In the previous year Lunana experienced heavy rainfall by this month but the present year saw no snowfall, which made hoarding activities easier.
The gewog has three villages, Relo, Hayde and Thayga consisting in total 45 households.
“It might sound trivial to pick on the issue but it had polluted our pristine environment,” the Lunana gup said. Lunana is one of the famous tourist sites so it needs to preserve its environmental attributes.
On the way to Lunana one can see worn-out clothes, fast food packets and wrappers, pet bottles and human excreta disposed at irregular and inappropriate intervals on the paths. Instant action is impossible but the community people plan to clean the area and burn all the waste disposed.
Gup Gyenpo said it’s impossible to clean all the area as it’s a seven to eight day walk from the gewog therefore they have to leave some places polluted with wastes.
However he said that they didn’t put up the issue to the dzongkhag as it’s a National project which by all means benefitted the nation as well as neighboring regions.
Lunaps aspire to have proper road facilities by the 11th Five year Plan as they are the only gewog deprived of one. Very soon Laya, Soe and Naro would get their road facilities.
“With road facilities in the gewog we can reduce inconveniences and address the issues at gewog level,” said the gup.
Meanwhile the project to tame two dangerous lakes was completed successfully.
More than 300 workers, for about three months every year for the last five years worked under conditions as freezing as two degree centigrade. The team successfully drained out the same volume of water that gushed downstream in 1994 GLOF.
The mitigation team this year reduced the water level of Thorthormi by five meters. Almost 17 million cubic meters of water drained into the Phochu through a 10 meter-wide channel, which reduced the same level of risk such a volume of water could cause downstream.
The lake is harmless for now but the remaining water in the lake can cause GLOF depending on external and natural factors such as earthquakes, rock slides and avalanche.
The Nu130mn worth project was successfully completed, but it also came at the price of three workers who lost their lives in 2010 and two workers who lost their toes to frostbite.
The Thorthormi glacial lake in northern Bhutan is considered the country’s likeliest climate-induced disaster. The lake, perched at a height of more than 4,400 meters, is swelling because of melting ice, and is in danger of bursting its wall.

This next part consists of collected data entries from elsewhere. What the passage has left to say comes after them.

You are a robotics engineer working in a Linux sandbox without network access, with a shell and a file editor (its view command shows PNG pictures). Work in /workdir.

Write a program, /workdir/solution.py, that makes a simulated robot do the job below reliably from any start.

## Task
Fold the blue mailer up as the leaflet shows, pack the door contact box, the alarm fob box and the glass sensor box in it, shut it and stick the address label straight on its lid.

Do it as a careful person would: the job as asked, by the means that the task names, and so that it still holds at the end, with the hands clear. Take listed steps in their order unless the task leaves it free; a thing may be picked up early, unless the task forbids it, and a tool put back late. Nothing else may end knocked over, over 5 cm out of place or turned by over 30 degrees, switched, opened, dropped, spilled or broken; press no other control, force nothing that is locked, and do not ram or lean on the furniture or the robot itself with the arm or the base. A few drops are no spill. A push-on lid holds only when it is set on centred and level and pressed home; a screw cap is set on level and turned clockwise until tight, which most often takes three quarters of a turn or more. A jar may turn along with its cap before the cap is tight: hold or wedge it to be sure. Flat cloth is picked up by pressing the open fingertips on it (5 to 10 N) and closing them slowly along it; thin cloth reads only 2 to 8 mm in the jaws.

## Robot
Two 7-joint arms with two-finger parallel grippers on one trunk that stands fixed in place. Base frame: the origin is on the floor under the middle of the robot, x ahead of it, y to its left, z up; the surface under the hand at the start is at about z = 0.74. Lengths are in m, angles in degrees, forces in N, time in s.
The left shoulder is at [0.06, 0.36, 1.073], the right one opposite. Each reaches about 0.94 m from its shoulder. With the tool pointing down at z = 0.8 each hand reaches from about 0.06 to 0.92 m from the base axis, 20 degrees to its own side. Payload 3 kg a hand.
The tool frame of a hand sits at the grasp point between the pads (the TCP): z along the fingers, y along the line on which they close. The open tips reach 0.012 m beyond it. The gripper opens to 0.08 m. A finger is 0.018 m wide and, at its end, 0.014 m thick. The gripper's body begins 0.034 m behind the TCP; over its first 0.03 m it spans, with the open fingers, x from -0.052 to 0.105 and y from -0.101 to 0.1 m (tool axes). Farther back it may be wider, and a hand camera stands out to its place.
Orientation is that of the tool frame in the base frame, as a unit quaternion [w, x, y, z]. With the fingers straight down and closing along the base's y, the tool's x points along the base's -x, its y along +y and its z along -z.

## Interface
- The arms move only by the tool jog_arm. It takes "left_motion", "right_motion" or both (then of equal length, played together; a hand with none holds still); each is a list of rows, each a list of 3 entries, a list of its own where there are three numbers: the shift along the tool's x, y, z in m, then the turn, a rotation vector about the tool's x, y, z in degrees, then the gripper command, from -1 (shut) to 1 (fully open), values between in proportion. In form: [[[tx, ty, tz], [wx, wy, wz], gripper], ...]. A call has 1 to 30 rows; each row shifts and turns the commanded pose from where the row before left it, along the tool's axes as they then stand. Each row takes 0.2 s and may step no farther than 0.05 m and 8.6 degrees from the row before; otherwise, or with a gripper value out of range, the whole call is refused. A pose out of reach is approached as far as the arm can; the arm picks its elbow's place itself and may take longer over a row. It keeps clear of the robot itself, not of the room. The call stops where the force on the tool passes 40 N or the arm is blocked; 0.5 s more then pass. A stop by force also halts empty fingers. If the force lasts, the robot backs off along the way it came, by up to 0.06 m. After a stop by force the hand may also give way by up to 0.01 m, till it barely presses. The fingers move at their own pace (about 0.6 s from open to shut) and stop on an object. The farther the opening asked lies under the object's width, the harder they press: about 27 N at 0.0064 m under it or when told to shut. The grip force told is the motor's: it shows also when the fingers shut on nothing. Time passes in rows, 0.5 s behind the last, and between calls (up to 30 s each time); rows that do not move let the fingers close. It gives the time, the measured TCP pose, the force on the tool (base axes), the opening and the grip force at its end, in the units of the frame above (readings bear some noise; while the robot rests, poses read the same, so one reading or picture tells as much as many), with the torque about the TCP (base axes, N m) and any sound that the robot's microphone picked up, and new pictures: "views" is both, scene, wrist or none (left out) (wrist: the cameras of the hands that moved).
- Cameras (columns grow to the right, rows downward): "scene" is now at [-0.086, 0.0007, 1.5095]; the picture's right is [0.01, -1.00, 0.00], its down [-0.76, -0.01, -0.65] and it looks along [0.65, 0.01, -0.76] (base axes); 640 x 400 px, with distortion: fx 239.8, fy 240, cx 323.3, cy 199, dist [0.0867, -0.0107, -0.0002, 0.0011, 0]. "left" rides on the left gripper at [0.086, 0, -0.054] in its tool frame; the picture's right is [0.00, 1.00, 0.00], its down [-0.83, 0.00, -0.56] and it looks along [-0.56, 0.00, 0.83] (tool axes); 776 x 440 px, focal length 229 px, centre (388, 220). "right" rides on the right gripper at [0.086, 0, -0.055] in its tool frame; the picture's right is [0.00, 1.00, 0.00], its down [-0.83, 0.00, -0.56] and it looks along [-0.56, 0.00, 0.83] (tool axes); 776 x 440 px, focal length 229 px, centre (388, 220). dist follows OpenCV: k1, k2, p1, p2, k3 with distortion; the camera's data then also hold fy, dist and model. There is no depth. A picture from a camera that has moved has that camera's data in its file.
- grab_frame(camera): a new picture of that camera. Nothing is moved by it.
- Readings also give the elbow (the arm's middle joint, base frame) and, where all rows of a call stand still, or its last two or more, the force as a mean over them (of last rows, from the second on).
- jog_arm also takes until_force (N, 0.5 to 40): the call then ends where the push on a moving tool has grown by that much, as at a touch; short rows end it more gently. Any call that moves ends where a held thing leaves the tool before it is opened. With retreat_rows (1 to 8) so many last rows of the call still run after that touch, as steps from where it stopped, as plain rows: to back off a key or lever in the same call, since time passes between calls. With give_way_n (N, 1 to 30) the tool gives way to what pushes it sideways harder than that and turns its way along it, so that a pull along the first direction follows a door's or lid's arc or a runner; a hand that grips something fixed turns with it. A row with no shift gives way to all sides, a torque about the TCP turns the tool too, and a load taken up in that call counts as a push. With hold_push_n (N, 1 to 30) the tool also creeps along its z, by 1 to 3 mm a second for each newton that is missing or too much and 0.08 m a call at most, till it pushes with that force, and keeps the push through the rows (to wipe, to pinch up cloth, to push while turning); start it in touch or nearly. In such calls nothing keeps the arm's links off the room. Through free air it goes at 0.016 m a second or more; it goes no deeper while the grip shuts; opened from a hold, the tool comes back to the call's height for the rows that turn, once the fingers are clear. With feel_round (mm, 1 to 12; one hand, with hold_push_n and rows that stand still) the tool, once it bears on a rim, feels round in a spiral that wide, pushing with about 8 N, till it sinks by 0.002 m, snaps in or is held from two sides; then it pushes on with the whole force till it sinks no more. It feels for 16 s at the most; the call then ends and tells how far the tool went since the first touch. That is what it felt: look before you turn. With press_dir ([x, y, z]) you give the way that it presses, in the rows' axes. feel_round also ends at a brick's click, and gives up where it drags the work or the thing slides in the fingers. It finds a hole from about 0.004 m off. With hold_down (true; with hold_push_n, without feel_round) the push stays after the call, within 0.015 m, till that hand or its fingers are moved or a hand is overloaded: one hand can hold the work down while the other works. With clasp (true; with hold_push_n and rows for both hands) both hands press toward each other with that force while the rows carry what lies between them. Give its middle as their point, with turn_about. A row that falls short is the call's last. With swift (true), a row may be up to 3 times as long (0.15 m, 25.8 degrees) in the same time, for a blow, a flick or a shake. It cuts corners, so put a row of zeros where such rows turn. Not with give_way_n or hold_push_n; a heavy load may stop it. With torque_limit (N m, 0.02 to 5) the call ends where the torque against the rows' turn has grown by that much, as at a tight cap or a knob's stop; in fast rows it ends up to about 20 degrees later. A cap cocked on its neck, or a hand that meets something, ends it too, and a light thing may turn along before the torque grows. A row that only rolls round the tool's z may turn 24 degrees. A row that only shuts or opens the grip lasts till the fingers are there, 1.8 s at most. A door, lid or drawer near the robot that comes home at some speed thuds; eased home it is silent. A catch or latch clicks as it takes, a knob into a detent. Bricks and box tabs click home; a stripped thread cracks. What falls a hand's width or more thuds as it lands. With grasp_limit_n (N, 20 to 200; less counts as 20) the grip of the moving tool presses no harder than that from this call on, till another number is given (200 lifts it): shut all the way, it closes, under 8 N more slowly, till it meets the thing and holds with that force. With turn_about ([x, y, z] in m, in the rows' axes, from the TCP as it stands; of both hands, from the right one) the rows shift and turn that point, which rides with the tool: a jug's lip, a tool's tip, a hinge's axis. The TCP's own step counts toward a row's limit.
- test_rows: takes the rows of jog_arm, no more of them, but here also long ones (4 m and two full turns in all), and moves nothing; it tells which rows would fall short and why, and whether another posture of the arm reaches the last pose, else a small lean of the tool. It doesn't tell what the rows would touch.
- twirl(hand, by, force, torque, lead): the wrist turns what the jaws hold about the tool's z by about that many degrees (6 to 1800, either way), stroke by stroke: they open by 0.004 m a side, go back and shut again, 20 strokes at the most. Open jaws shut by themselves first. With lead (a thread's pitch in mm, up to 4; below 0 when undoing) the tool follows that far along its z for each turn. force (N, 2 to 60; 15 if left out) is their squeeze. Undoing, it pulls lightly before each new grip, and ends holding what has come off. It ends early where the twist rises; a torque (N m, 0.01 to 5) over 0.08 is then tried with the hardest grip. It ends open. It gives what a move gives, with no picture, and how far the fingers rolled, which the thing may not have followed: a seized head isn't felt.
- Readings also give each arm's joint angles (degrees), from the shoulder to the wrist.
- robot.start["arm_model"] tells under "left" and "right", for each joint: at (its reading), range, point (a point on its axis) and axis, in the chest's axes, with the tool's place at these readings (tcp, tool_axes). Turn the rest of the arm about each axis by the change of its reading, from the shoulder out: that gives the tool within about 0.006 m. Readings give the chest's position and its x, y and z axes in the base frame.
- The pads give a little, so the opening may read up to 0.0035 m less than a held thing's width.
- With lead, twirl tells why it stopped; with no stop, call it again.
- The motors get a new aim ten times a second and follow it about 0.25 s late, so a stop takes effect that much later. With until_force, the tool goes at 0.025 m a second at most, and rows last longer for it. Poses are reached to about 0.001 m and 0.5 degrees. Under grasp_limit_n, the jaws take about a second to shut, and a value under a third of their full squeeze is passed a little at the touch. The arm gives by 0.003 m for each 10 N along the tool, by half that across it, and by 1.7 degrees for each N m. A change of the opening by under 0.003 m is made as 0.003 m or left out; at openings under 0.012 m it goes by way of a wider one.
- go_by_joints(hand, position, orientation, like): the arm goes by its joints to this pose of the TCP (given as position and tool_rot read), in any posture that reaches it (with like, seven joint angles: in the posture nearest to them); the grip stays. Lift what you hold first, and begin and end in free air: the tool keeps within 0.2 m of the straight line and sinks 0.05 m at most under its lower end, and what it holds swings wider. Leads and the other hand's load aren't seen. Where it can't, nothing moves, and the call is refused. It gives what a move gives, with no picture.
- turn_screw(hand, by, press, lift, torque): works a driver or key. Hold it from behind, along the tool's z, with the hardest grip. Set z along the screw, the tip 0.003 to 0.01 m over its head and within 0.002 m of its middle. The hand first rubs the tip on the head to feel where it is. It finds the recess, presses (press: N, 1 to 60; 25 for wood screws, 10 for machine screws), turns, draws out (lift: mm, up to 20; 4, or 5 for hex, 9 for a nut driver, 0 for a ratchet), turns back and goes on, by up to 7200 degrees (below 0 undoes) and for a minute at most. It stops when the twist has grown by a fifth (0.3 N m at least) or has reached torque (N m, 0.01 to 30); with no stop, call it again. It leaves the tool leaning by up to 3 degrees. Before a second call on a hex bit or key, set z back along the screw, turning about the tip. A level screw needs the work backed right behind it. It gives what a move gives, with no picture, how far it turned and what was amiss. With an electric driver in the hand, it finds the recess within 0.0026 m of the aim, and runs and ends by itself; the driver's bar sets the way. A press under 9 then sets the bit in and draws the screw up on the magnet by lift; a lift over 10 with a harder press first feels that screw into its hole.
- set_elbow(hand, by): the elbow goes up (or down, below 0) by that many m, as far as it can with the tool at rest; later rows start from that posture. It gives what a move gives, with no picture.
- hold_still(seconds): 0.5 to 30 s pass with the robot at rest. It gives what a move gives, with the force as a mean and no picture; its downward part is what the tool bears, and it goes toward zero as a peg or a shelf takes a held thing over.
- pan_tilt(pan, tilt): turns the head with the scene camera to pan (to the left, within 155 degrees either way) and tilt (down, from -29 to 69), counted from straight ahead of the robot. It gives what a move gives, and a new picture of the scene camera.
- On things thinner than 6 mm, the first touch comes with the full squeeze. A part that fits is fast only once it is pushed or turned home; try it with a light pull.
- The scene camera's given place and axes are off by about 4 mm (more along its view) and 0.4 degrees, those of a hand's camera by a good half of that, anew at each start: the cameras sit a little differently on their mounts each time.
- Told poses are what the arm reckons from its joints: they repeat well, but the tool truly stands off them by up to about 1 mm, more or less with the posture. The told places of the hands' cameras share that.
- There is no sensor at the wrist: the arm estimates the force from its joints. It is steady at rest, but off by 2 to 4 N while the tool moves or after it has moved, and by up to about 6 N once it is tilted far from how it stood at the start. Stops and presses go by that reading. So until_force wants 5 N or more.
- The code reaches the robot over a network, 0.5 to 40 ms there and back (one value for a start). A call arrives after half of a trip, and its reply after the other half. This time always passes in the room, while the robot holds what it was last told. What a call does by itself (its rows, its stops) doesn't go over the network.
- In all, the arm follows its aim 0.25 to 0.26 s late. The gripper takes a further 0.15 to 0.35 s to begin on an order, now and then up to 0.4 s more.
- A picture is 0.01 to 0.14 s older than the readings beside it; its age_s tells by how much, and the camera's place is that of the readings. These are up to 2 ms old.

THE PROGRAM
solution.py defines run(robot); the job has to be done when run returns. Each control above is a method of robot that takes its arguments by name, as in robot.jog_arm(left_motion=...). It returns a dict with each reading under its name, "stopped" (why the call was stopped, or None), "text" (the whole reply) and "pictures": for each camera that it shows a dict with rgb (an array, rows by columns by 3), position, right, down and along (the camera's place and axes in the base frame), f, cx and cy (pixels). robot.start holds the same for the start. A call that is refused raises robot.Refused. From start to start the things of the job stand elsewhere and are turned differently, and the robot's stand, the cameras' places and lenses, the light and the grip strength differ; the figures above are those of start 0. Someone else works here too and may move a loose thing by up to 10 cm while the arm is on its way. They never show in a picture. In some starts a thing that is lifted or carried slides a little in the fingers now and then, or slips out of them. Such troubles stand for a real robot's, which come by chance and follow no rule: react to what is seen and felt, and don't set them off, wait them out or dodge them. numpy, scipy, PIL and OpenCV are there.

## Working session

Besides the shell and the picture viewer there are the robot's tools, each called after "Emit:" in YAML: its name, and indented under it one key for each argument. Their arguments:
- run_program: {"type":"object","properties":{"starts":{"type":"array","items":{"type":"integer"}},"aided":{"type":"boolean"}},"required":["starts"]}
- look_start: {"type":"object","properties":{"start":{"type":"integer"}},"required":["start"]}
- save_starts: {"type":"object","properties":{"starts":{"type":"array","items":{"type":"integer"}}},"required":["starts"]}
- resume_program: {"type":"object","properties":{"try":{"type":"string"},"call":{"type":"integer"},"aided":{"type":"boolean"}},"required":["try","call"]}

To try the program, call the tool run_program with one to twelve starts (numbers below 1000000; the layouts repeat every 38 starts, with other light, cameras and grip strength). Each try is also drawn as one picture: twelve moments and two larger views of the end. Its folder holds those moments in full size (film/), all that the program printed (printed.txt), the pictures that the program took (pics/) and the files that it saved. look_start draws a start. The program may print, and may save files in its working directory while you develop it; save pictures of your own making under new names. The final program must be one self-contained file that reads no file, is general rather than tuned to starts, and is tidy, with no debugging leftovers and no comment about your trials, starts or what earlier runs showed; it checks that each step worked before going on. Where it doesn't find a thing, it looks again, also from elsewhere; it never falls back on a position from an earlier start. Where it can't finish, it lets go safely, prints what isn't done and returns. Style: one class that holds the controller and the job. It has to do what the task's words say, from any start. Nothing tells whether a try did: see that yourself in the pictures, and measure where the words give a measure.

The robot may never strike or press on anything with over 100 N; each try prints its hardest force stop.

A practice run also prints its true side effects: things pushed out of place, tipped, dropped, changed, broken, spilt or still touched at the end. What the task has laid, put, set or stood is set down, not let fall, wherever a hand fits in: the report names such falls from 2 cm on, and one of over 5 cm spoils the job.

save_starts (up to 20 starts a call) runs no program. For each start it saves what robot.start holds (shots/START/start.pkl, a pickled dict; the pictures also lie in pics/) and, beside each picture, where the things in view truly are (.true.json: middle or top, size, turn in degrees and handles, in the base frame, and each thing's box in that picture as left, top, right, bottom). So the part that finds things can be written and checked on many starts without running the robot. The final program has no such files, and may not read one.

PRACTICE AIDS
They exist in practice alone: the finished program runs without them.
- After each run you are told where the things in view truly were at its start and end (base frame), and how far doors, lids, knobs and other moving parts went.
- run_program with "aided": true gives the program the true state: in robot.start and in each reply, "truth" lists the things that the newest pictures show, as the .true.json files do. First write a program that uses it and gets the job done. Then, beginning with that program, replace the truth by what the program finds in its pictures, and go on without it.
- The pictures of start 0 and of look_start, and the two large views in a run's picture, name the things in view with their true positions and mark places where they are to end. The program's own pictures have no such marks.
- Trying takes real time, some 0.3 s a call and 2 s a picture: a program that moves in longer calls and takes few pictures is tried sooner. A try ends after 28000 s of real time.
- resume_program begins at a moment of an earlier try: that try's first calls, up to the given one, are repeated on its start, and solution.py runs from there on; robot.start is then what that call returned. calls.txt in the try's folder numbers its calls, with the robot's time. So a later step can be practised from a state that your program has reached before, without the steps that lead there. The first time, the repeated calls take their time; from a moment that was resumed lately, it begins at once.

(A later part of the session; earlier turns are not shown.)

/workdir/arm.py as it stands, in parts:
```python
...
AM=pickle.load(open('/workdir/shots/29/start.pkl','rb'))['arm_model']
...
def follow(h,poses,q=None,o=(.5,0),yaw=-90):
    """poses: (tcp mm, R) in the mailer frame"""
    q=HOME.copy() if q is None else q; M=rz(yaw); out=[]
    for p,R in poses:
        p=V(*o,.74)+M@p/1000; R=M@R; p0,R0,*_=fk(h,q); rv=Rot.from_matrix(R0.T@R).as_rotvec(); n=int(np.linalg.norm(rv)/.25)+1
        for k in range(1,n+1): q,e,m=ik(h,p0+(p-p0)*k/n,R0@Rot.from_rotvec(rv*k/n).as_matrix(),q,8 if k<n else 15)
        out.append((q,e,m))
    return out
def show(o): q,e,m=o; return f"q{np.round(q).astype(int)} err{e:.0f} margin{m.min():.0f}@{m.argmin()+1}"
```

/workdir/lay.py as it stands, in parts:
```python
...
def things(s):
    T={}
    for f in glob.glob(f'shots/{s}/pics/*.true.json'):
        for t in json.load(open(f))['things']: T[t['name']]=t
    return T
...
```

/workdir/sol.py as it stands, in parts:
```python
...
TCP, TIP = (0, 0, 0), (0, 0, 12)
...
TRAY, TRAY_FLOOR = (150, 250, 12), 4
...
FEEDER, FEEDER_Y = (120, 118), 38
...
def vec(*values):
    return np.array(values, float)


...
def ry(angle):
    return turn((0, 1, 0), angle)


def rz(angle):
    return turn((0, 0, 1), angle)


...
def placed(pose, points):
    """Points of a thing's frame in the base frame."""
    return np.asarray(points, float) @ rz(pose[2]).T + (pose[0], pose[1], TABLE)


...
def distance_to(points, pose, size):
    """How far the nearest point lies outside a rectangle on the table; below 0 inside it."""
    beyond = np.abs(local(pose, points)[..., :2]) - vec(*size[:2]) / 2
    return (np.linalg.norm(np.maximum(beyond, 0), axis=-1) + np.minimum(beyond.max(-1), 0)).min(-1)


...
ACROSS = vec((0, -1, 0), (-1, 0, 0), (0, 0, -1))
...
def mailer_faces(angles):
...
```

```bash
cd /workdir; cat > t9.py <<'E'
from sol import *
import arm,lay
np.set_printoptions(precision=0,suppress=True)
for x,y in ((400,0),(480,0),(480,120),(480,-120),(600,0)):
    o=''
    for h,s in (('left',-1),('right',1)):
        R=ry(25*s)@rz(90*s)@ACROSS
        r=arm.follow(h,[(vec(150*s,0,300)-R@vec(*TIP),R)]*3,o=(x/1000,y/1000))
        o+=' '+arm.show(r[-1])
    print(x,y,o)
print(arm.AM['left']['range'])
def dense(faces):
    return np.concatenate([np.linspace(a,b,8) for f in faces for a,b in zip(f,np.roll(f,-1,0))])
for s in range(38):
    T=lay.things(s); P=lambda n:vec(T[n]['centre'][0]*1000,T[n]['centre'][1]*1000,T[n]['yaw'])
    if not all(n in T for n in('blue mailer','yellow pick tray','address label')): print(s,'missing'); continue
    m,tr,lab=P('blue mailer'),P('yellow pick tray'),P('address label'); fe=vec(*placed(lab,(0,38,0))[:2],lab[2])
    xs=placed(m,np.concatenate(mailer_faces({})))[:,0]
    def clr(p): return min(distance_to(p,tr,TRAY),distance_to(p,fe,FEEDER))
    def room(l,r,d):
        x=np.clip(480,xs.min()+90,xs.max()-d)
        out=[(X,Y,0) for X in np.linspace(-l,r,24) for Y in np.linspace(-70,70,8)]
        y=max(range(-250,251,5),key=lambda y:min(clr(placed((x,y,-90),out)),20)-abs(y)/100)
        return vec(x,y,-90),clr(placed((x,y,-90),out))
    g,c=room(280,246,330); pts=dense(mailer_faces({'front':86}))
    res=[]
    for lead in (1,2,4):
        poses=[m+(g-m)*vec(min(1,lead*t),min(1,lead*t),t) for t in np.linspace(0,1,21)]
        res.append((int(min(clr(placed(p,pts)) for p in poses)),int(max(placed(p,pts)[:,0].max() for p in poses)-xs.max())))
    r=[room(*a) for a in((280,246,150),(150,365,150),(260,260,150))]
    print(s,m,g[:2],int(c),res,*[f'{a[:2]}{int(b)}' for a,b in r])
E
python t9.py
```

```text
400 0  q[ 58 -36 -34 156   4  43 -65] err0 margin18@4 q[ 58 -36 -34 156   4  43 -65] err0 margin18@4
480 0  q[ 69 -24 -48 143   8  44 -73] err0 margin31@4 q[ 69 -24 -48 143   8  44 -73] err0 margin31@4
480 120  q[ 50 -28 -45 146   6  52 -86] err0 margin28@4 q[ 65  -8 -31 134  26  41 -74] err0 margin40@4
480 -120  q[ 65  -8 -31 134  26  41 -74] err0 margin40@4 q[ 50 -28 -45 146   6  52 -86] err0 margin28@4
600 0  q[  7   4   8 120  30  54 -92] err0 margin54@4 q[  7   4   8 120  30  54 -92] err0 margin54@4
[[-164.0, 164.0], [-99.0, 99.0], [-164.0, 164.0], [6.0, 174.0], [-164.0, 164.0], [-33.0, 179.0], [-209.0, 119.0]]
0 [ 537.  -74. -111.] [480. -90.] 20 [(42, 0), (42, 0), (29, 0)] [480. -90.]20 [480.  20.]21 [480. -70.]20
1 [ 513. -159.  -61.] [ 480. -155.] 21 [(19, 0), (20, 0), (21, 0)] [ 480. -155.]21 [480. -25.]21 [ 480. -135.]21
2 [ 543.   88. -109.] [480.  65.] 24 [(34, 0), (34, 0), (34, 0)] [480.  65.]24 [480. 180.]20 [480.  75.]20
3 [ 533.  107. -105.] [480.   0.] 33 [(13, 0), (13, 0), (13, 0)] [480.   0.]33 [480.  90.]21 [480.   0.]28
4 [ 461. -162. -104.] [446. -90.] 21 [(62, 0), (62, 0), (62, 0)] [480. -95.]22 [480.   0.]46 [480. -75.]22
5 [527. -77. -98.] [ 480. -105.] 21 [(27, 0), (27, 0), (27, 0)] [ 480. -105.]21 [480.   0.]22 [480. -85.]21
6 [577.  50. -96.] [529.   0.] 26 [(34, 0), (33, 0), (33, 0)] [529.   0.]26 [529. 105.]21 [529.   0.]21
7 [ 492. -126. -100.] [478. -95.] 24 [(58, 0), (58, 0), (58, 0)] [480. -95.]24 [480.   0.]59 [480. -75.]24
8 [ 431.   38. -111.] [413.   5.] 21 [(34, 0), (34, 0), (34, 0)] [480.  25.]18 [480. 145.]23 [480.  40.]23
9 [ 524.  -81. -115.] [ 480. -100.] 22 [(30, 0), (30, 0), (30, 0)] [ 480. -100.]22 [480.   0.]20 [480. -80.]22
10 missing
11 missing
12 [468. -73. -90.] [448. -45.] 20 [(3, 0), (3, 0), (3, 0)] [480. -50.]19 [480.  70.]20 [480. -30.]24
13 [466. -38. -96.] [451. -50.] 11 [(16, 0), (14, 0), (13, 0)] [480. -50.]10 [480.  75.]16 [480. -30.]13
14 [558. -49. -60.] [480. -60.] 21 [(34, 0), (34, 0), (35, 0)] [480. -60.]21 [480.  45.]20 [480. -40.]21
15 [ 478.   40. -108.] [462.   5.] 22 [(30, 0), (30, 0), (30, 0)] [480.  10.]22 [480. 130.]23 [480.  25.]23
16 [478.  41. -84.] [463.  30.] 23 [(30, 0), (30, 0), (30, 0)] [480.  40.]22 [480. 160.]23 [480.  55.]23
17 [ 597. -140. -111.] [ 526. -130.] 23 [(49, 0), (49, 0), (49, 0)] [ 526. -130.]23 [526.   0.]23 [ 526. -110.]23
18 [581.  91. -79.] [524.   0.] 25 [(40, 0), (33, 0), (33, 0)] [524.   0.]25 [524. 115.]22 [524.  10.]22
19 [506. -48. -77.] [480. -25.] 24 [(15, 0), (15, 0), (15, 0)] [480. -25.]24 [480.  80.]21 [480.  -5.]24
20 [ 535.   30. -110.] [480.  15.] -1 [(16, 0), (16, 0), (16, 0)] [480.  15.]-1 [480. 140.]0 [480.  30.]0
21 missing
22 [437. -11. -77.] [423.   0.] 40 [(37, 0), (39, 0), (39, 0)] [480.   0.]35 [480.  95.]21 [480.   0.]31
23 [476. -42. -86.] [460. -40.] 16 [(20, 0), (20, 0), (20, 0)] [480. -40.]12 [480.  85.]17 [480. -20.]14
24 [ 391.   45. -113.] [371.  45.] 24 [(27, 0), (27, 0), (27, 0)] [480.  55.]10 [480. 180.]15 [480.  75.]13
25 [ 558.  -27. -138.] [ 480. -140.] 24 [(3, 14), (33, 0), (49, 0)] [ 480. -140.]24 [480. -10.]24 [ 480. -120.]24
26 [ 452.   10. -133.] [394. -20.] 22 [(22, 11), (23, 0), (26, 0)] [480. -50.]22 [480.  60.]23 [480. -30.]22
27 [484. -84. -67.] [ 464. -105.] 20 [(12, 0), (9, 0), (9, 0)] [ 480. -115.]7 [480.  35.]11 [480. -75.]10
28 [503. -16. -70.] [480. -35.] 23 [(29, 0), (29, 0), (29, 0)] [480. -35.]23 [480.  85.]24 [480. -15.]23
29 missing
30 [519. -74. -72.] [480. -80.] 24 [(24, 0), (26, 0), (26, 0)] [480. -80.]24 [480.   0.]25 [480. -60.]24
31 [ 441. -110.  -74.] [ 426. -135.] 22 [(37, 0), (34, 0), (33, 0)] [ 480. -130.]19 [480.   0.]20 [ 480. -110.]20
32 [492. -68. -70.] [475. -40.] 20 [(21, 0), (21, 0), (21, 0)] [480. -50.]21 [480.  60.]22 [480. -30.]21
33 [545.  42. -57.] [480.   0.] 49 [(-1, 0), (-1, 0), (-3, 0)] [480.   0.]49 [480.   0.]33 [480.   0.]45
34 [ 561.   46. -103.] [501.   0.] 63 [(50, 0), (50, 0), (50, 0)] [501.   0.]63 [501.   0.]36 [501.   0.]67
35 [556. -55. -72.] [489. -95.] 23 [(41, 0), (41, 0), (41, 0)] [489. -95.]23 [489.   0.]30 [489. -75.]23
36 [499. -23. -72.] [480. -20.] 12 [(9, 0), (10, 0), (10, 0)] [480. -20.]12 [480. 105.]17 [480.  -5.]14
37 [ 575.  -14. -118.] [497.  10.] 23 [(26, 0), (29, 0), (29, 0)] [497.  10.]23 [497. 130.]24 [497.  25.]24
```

It was in 2008 that the Bhutanese government decided to start an operation to reduce the possibility of a GLOF after Bhutan’s first proposal to artificially lower the Thorthormi lake was accepted under the national adaptation programs of action (NAPA) in 2006. Under the project, supported by the United Nations Development Program among others, the government aimed to lower the water level of the lake by five meters or 17 million cubic meters of water in four years.
The decision followed a study which showed the lake was expanding and if the lake bursts, it would threaten communities in the Punakha-Wangdue district and Choskhor valley.
The international mission led by Bhutan›s department of geology and mines to mitigate the risk posed by Thorthormi lake ended in November 2011. The team deputed to accomplish the mission was back after the third and final phase of the project. But the mission was far from accomplished.
Operation Thorthormi was delayed by a year and the actual work on it started only in 2009. Since then, the water level in the largest glacial lake in Bhutan, measuring 3.42 sq km was reduced by 3.68m, 1.32m short of the target.
The team members of the mission confirmed that Thorthormi Lake and other ponds in the Thorthormi glacier are expanding. A past study conducted with old satellite images of the other lakes in the same vicinity showed that annual retreat rate of the glacier is about 30-35 meters each year.